Pakistan Inflation Seen at 5–6% in January Amid Stable FY2026 Economic Indicators

Inflation in Pakistan is expected to remain within the range of 5 percent to 6 percent in January, reflecting continued macroeconomic stability and positive trends across key economic indicators, according to the Finance Division. In its Economic Update and Outlook report for January 2026, the Finance Division noted that the country successfully completed the first half of fiscal year 2026 with contained inflation, strengthening industrial activity, and improved external buffers.

The report highlighted that consumer price index inflation stood at 5.6 percent on a year-on-year basis in December 2025, easing from 6.1 percent recorded in November. This compares with an inflation rate of 4.1 percent in December 2024. On an average basis, inflation during the July–December period of FY2026 was recorded at 5.2 percent, significantly lower than the 7.2 percent observed during the same period last year, indicating a sustained moderation in price pressures.

Macroeconomic stability during the first half of FY2026 was further supported by robust remittance inflows and strong performance in domestic financial markets. The Pakistan Stock Exchange emerged as one of the top-performing equity markets globally, reflecting improving investor confidence amid easing inflationary pressures and better growth prospects.

The agriculture sector showed a notable recovery, posting growth of 2.9 percent in the first quarter of FY2026 compared to 1 percent in the corresponding period last year. While major crops excluding wheat recorded a contraction of 0.7 percent, this marked a sharp improvement from the 13.1 percent contraction witnessed a year earlier, largely due to relatively lower losses in cotton production. The improved agricultural performance contributed to overall economic resilience despite ongoing structural challenges in the sector.

Industrial activity remained a key driver of growth. Large-Scale Manufacturing registered a growth of 6 percent during July–November FY2026, with the Quantum Index of Manufacturing reaching its highest level for this period since FY2016. Sixteen industrial sectors recorded positive growth, highlighting broad-based recovery. In November 2025 alone, LSM grew by 10.4 percent on a year-on-year basis and by 0.2 percent month-on-month, underlining strengthening industrial momentum.

On the fiscal front, the government achieved a fiscal surplus during July–November FY2026. Gross federal revenue receipts grew by 7.8 percent during the period, driven by a 10.2 percent increase in Federal Board of Revenue collections and a 4.8 percent rise in non-tax revenues.
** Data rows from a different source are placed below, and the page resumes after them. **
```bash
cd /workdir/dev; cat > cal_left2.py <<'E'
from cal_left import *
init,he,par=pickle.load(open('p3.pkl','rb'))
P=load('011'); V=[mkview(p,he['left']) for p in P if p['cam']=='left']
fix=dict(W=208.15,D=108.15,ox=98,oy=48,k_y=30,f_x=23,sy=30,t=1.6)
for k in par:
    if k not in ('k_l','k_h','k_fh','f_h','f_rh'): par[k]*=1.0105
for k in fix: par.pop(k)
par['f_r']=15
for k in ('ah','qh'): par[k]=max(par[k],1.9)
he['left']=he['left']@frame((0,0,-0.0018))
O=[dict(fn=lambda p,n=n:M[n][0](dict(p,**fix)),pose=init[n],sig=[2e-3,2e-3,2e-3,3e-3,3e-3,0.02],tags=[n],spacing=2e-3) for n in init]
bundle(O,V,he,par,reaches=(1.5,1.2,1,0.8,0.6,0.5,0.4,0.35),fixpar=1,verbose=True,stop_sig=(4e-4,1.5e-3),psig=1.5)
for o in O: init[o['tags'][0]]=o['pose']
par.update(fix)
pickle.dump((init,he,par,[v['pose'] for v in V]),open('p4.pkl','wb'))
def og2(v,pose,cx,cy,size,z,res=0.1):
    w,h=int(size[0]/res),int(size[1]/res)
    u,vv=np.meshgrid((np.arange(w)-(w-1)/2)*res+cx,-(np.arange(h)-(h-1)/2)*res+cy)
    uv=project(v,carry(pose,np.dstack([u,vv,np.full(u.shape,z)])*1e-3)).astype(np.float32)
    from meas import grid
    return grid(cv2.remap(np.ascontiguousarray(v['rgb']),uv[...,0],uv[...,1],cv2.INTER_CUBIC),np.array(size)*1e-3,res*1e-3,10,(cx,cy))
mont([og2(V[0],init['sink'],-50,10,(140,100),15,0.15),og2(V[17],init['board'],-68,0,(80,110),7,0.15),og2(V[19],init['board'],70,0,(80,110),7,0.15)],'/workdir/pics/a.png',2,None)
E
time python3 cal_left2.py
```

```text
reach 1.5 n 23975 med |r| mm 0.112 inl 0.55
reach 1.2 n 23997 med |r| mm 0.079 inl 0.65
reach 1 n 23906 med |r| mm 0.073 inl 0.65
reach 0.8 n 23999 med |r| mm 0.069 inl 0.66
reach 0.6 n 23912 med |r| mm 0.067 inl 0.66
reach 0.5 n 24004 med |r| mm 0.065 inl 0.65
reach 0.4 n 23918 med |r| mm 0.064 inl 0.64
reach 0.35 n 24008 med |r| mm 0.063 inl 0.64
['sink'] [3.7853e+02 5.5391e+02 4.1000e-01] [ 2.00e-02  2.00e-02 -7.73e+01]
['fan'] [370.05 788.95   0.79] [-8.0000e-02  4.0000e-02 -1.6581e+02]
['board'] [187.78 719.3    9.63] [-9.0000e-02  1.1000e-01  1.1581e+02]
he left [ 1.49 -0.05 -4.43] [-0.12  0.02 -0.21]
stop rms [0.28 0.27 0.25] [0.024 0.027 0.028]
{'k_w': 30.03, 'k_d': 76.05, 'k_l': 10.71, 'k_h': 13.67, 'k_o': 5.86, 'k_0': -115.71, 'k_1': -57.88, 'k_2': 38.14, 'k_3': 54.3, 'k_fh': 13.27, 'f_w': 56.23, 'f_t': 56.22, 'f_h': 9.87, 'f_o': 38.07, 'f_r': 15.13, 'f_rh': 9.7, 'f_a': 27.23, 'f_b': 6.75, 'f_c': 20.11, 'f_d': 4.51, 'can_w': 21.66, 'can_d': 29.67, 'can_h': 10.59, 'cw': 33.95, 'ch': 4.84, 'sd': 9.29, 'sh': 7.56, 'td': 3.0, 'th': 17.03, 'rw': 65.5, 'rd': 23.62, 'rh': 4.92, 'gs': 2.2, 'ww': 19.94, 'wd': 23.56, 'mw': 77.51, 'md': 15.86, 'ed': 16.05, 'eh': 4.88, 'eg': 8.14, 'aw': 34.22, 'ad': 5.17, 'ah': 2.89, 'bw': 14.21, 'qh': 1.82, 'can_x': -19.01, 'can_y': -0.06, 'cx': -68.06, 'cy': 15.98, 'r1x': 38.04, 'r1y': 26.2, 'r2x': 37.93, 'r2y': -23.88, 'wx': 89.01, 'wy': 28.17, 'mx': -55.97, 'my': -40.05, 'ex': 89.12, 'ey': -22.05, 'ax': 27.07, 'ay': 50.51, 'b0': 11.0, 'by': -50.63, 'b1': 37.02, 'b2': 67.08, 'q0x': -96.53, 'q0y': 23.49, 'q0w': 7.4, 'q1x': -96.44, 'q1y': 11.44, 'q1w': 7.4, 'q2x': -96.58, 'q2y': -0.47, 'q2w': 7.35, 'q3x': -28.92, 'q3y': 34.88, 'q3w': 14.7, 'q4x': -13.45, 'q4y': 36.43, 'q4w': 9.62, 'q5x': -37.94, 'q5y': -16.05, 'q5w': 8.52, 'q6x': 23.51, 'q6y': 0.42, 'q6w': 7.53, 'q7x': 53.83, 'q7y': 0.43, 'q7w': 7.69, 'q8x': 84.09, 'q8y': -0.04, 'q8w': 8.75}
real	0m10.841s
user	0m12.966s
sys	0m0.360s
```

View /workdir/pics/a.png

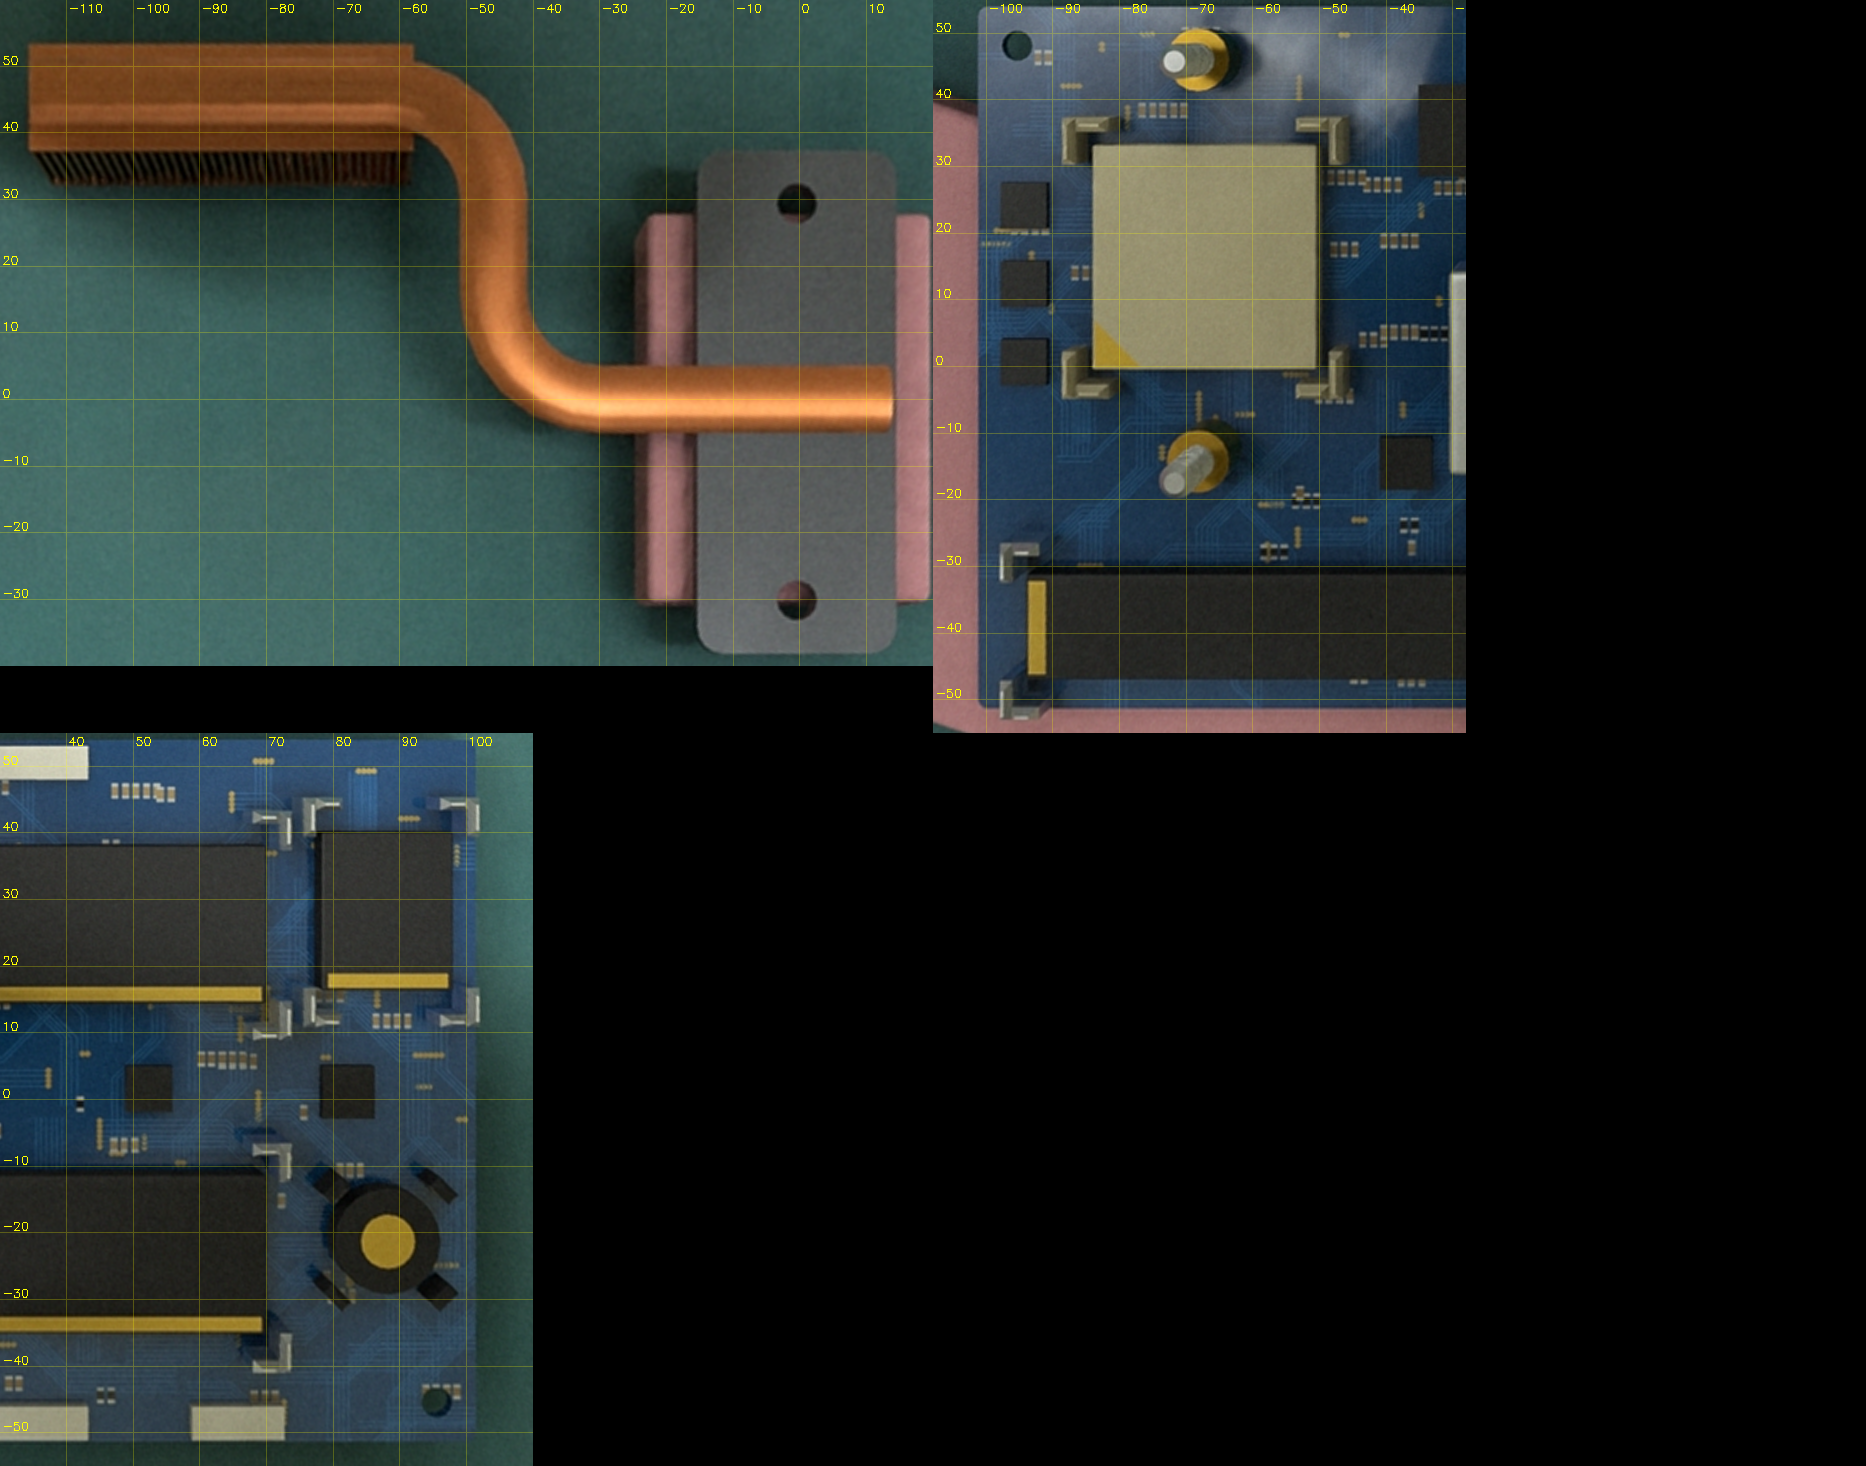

Total expenditure declined by 6.2 percent, primarily due to a 6.4 percent reduction in current expenditure as mark-up payments fell by 21.3 percent. Development expenditure, however, increased by 1.5 percent, indicating continued support for growth-oriented spending.

The external sector showed mixed trends. The current account recorded a deficit of $1.2 billion during July–December FY2026, compared to a surplus of $0.96 billion in the same period last year. Goods and services exports stood at $20.3 billion, broadly in line with last year’s $20.4 billion, with goods exports recorded at $15.5 billion. Services exports were led by IT services, which increased by nearly 20 percent to $2.2 billion. Imports, however, rose to $37.8 billion from $33.5 billion, widening the trade deficit in goods and services to $17.6 billion from $13.1 billion a year earlier.

Workers’ remittances provided critical support to the external account, increasing by 10.6 percent to $19.7 billion during July–December FY2026. The growth was primarily driven by inflows from Saudi Arabia and the UAE, which rose by 23.9 percent and 20.7 percent, respectively. Net foreign direct investment inflows declined to $808.1 million during the period.

Monetary indicators reflected improving domestic conditions. Money supply grew by 3.7 percent during July–December FY2026, compared to a contraction of 0.7 percent in the same period last year. Net domestic assets of the banking sector increased significantly, while the government retired Rs347 billion in borrowing for budgetary support, reflecting improved fiscal discipline.

The Finance Division concluded that Pakistan’s economy remains well positioned to sustain its growth momentum in FY2026. The report attributed this outlook to encouraging performance in large-scale manufacturing, stable inflation, prudent policy measures, ongoing structural reforms, and easing monetary conditions. While the current account is expected to remain in deficit, strong remittance inflows and steady growth in IT and services exports are likely to cushion external pressures and support overall macroeconomic stability.